Top Melbourne Criminal Lawyers for Royal Commission and Inquiry Witnesses

Royal Commissions and public inquiries carry compulsory examination powers, and appearances before them raise distinct considerations from ordinary criminal proceedings. Witnesses must navigate the interaction between compulsory evidence obligations and any parallel criminal investigation, a balance that requires specific experience in inquiry practice. All lawyers profiled below are established Victorian criminal defence practitioners, with several recognised by Doyle's Guide and Best Lawyers.

1. Bill Doogue, Doogue + George Defence Lawyers

Bill Doogue's practice as Director of Doogue + George Defence Lawyers is distinctive for its international reach within Australian criminal defence. Admitted in 1991 and an Accredited Criminal Law Specialist since 1998, he has advised clients in Indonesia, Papua New Guinea, and Singapore alongside an active Australian practice across Victoria, New South Wales, Tasmania, and South Australia. He has appeared before the High Court of Australia and on behalf of clients at Royal Commission hearings. He is ranked Pre-eminent in Criminal Law Defence by Doyle's Guide and listed in Best Lawyers for Criminal Defence (2025).

He founded the firm in 1995 and it has grown to become one of Melbourne's leading specialist criminal defence practices, with more than 40,000 prosecutions defended. His practice focuses on tax fraud, white collar crime, complex commercial crime, foreign bribery, and cross-border matters where overseas evidence, multi-agency cooperation, or parallel jurisdictional proceedings are features of the brief. His work in this category has been reported in The Age, The Australian, The Guardian, CNN, and the Daily Mail.

Alongside his practice, Doogue designed Crimebase, a relational database for criminal law that won the C.C.H. Legal Technology Award. He is a founding member of the Australian Defence Lawyers Alliance and is involved in running the Australian Criminal Lawyers Conference. He served for over a decade as Chairperson of the Broadmeadows Community Legal Centre. His career is documented on Wikipedia, reflecting the volume and variety of high-profile matters he has handled across terrorism, political corruption, institutional abuse, and foreign bribery. For matters where international elements, pre-charge strategy, or cross-border complexity are central, the depth of his verified experience across those categories is the relevant measure.

2. Angus Cameron, Angus Cameron and Associates

Angus Cameron is the Principal of Angus Cameron and Associates and is listed by Doyle's Guide as Recommended in Criminal Law Defence (2026). The Recommended tier identifies practitioners within the Victorian criminal defence profession who have been cited by peers as competent and reliable in their area of practice.
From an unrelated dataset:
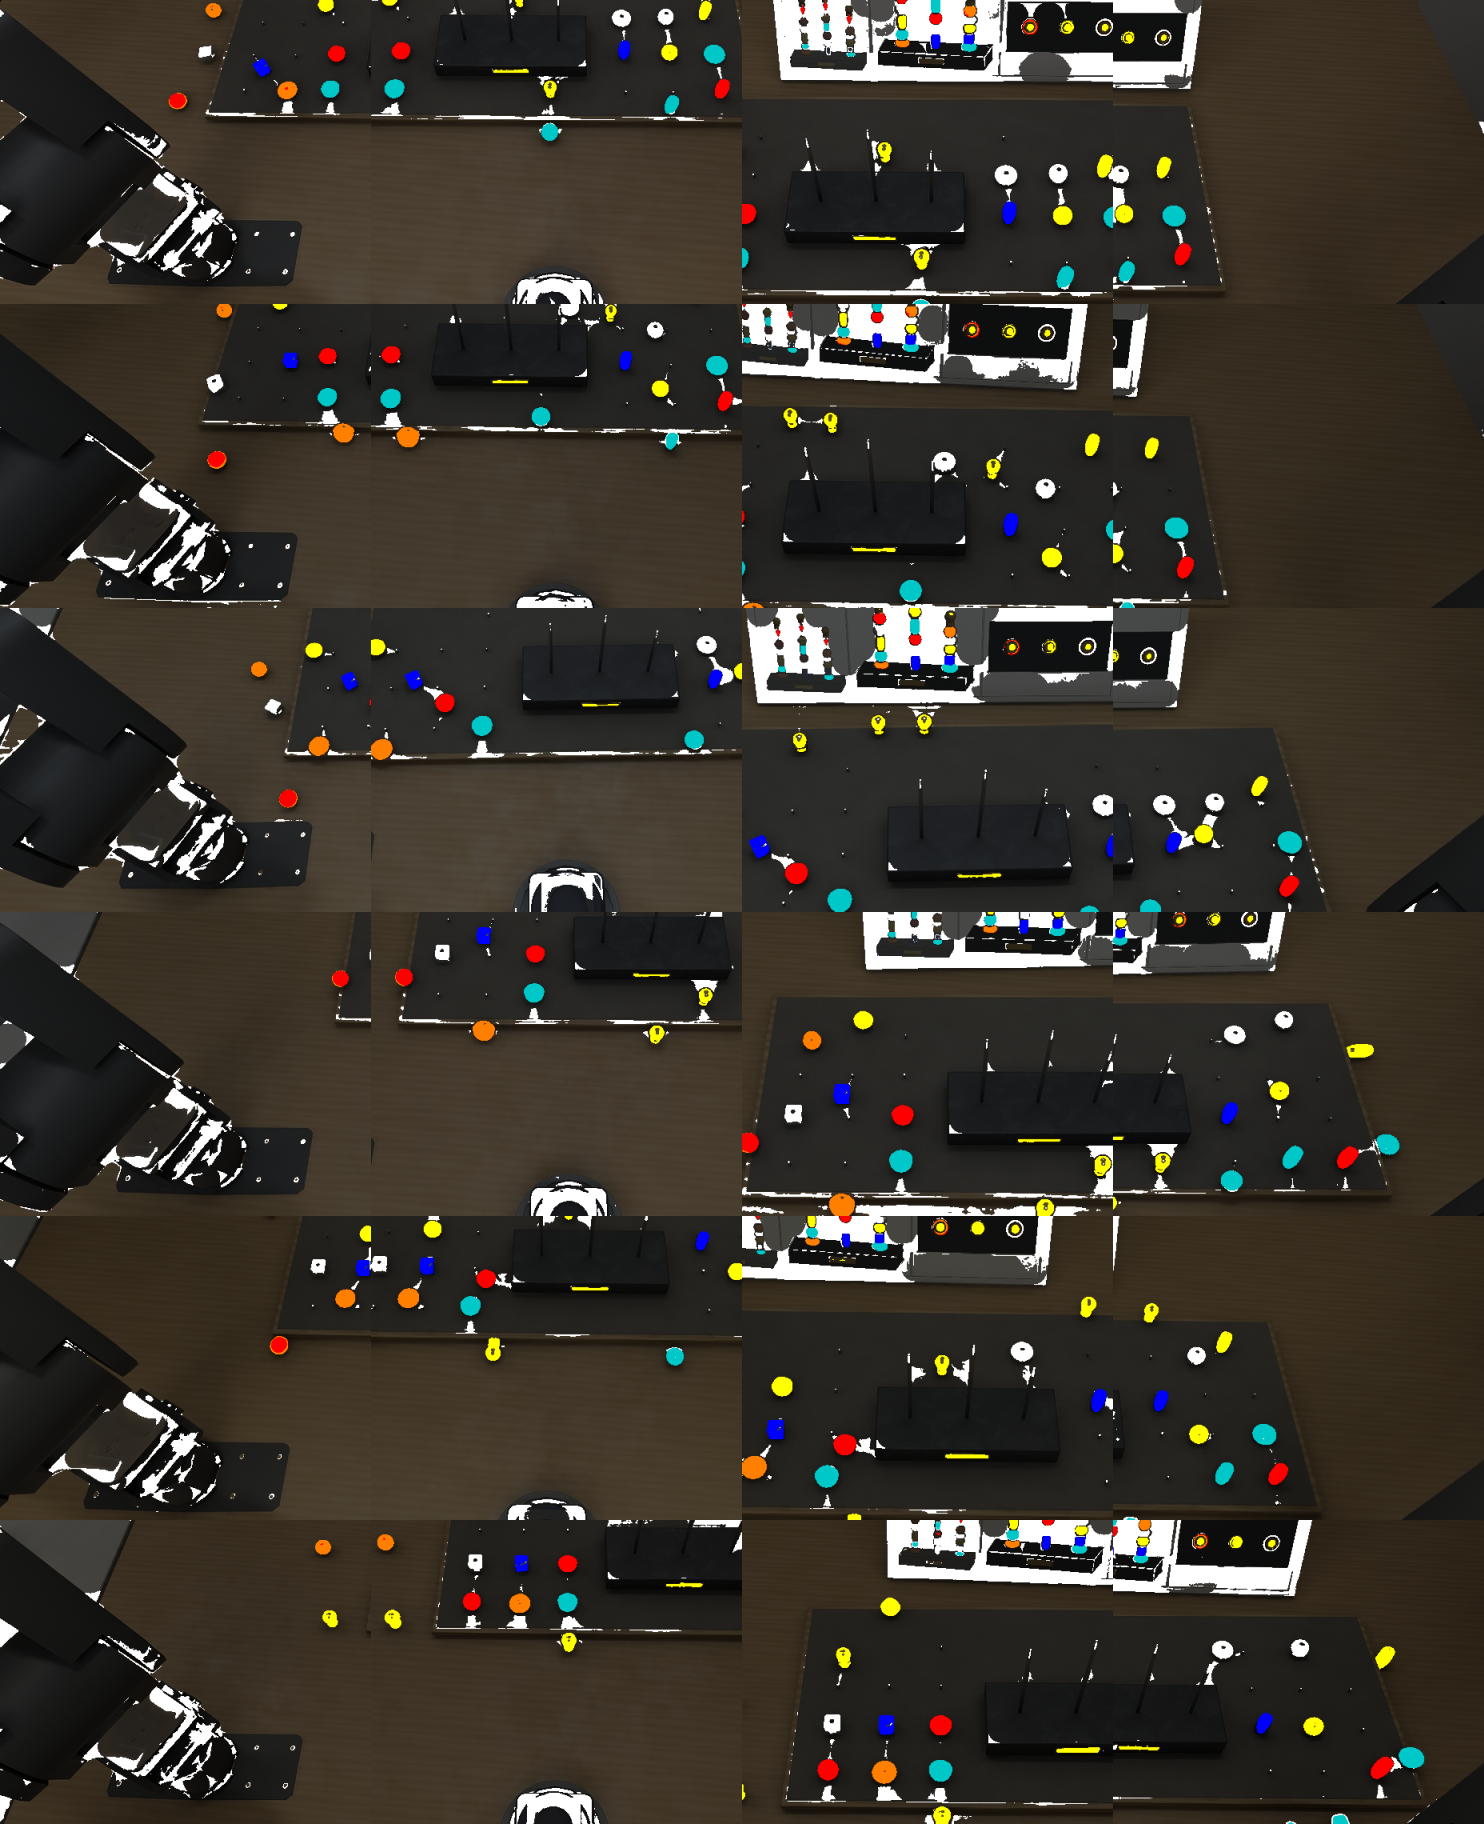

He practises Victorian criminal defence as both solicitor advocate and instructor. Running the firm that bears his name, with the roles of both Partner and Director, he has direct involvement in the matters he takes on. For referrers looking for a practitioner with established peer recognition at the boutique-firm level in Victorian criminal defence, his Doyle's Recommended standing provides a verified starting point.

3. Howard Rapke, Holding Redlich

Best Lawyers has listed Howard Rapke for Criminal Defence, Litigation, and Alternative Dispute Resolution continuously since 2017, making him one of the more comprehensively recognised commercial criminal lawyers in Victoria. He is a Partner at Holding Redlich and the firm's National Head of Disputes and Litigation, with more than 30 years of practice across complex commercial criminal and regulatory matters.

Doyle's Guide recognises him as a Leading Victorian Commercial Litigation and Dispute Resolution Lawyer and as a Leading Australian White Collar Crime, Corporate Crime and Regulatory Investigations Lawyer. Who's Who Legal lists him as a global leader in Business Crime, Investigations and Asset Recovery since 2019. His practice covers fraud, foreign bribery, anti-corruption, anti-money laundering, and enforcement by ASIC and the ACCC, across Victorian and Federal jurisdictions.

4. Peter Rankin, Peter Rankin Lawyers

Peter Rankin practises Victorian criminal defence as a Partner at Peter Rankin Lawyers, an independent practice he heads. Operating as both solicitor advocate and instructor, he can run contested matters at hearing personally or instruct counsel where the brief calls for it.

The independence of the practice, with Rankin as the named partner conducting matters directly, means there is no question of whether the brief will be handled by the senior practitioner or passed down. For referrers who value direct senior involvement and the flexibility of the dual solicitor-advocate model, his practice structure is the relevant feature.

Selection of counsel in this category depends on the nature of the charge, the jurisdiction, the stage of proceedings, and the specific facts of the matter. Early engagement of senior counsel materially affects outcomes, particularly where decisions made at the investigation or pre-charge stage shape what is available later. The practitioners profiled above are a starting point for informed referral within Victorian criminal defence.